Quantitative dPCR results of the first 6-plex generic reporter set in combination with a target panel for detection of KRAS and BRAF mutations and their corresponding WT controls. A background of 10,000 cpr of both WT targets is present in all reaction chambers aside from the NTC (reaction chamber 1). Single mutation targets were added in three different concentrations (1000 cpr, 100 cpr and 10 cpr). Above: One-dimensional plots of fluorescence channels detecting either BRAF WT in “Teal” or BRAF V600E in “Blue”. One-dimensional plots of all other fluorescence channels detecting the other targets are depicted in Figure S6. Below: Quantitative data of three replicates with reactions freshly prepared for each experiment. Expected concentrations, mean values and standard deviations of measured concentrations in copies per microliter (cp/μL) as well as mean values and standard deviations of the number of positive droplets in all three experiments are shown for each reaction chamber in each detection channel.
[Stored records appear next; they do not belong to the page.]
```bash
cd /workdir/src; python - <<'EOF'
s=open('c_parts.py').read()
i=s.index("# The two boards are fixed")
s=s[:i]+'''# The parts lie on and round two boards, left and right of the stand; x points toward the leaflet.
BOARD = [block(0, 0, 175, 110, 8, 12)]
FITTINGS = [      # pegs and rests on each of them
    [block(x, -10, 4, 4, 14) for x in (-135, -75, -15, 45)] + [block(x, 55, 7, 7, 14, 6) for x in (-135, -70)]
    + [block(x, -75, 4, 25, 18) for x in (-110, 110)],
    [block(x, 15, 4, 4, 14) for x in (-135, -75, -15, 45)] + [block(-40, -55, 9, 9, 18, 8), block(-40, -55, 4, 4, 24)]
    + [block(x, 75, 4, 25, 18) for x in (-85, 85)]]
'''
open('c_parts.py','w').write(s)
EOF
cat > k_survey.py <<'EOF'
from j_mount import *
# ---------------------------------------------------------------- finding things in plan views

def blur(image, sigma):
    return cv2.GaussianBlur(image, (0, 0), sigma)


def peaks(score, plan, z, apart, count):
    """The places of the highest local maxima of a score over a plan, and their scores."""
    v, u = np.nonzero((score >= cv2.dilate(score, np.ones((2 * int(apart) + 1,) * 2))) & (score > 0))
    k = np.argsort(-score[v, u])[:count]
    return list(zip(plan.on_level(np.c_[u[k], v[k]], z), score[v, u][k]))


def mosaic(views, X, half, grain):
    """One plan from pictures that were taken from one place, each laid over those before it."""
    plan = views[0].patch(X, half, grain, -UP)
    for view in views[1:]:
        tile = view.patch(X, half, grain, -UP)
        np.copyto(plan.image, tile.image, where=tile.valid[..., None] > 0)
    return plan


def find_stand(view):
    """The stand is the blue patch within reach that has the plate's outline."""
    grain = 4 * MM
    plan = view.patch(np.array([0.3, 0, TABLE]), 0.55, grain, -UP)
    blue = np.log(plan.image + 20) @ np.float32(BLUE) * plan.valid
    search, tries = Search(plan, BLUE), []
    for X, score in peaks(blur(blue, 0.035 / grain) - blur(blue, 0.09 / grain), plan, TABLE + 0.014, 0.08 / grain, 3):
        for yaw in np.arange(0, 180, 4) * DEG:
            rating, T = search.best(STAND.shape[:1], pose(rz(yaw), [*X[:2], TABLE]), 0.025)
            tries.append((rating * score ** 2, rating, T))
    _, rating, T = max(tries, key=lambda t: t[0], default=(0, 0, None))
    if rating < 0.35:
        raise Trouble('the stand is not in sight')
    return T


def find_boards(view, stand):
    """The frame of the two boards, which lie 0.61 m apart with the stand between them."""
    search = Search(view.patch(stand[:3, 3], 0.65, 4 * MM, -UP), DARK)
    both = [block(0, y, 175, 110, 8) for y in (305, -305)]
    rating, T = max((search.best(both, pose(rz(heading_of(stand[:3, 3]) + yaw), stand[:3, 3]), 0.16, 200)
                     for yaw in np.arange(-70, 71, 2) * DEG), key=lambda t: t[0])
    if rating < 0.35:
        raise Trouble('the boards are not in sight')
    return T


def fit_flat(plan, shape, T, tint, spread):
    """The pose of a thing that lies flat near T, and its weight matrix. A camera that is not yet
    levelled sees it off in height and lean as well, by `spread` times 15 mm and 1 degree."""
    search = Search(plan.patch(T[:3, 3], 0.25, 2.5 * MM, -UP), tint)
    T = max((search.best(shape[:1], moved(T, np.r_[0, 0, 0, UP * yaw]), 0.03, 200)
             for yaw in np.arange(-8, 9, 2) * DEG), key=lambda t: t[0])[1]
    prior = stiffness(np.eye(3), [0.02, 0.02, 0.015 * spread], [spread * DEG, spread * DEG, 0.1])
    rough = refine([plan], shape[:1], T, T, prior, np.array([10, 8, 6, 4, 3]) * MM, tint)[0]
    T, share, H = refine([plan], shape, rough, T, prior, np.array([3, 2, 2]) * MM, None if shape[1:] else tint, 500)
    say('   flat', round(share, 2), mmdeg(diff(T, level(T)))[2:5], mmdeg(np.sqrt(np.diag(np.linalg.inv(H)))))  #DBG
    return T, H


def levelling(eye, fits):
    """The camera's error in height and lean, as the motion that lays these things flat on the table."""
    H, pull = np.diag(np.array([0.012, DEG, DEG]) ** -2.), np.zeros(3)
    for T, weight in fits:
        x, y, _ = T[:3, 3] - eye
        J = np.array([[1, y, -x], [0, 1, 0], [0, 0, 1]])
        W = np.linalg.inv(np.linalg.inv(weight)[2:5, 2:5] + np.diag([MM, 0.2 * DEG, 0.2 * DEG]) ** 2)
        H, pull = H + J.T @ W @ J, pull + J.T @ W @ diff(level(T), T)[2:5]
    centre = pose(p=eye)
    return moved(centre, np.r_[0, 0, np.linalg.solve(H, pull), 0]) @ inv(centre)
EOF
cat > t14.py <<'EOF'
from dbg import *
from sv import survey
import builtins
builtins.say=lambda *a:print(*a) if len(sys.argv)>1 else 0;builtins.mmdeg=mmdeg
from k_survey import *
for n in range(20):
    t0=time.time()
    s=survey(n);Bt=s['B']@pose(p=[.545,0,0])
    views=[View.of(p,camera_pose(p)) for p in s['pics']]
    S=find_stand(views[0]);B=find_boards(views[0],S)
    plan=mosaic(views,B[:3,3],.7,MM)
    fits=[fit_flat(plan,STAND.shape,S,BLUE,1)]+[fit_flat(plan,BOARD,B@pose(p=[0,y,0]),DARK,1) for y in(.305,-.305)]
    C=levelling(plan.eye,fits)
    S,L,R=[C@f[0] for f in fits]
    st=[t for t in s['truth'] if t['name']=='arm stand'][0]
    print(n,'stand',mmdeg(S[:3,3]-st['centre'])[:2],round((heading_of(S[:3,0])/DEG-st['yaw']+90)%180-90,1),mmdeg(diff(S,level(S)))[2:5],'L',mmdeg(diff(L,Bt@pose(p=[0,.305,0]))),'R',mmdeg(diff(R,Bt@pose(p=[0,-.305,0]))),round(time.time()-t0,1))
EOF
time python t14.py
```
Cells are color-coded wherever a positive result was expected for the specific chamber and channel. Separability scores between positive and negative droplet populations in the depicted reactions are indicated at the bottom.

Figure 5

Quantitative PCR results of the first 6-plex generic reporter set in combination with a target panel for detection of KRAS and NRAS mutations and their corresponding WT controls. A background of 10,000 cpr of both WT targets is present in all reaction chambers aside from the NTC (reaction chamber 1). Single mutation targets were added in three different concentrations (1000 cpr, 100 cpr and 10 cpr). Above: One-dimensional plots of fluorescence channels detecting either NRAS WT in “Blue” or NRAS Q61K in “Red”. One-dimensional plots of all other fluorescence channels detecting the other targets are depicted in Figure S7. Below: Quantitative data of three replicates with reactions freshly prepared for each experiment. Expected concentrations, mean values and standard deviations of measured concentrations in cp/µL as well as mean values and standard deviations of the number of positive droplets in all three experiments are shown for each reaction chamber in each detection channel. Cells are color-coded wherever a positive result was expected for the specific chamber and channel. Separability scores between positive and negative droplet populations in the depicted reactions are indicated at the bottom.